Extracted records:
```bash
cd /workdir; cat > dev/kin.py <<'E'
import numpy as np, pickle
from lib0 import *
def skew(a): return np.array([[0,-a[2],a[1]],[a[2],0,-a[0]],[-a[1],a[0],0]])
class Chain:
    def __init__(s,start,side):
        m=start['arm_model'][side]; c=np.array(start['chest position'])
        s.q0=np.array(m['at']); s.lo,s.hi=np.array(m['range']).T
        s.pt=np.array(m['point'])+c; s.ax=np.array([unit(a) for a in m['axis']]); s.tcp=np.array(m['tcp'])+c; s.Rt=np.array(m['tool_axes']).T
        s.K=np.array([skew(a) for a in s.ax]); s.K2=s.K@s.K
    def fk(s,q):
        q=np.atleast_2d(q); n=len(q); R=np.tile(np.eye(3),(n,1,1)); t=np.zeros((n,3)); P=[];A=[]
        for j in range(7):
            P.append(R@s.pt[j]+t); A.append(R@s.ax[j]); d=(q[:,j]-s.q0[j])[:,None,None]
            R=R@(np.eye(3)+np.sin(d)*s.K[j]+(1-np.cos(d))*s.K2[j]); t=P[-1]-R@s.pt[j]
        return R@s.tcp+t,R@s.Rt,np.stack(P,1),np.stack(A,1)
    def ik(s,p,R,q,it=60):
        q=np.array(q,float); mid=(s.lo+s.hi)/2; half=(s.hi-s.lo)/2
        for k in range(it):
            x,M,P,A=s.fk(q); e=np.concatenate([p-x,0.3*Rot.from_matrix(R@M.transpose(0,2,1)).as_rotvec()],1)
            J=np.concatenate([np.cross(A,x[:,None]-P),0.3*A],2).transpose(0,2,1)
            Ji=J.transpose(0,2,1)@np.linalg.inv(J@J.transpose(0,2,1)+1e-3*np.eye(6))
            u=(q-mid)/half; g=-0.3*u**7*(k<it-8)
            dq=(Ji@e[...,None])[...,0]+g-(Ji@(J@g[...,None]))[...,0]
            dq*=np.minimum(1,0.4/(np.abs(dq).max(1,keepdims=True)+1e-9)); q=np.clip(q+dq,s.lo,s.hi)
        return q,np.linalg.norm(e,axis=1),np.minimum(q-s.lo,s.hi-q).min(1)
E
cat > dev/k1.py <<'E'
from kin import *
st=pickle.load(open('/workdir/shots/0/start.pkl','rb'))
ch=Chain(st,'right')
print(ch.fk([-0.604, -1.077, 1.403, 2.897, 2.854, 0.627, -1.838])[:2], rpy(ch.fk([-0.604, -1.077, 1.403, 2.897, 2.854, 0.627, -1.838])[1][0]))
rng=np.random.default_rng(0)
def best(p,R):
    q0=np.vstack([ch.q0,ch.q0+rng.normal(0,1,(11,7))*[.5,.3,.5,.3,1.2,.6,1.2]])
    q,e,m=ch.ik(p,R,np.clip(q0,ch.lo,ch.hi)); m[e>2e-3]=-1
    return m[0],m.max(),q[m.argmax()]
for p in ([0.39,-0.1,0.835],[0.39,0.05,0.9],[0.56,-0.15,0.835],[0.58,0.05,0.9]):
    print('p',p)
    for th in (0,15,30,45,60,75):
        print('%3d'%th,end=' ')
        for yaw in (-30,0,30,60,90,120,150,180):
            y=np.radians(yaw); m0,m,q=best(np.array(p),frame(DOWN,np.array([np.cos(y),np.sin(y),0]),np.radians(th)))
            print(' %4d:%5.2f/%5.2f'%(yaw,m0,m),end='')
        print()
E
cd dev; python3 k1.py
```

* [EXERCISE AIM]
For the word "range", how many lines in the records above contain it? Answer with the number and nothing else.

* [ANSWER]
3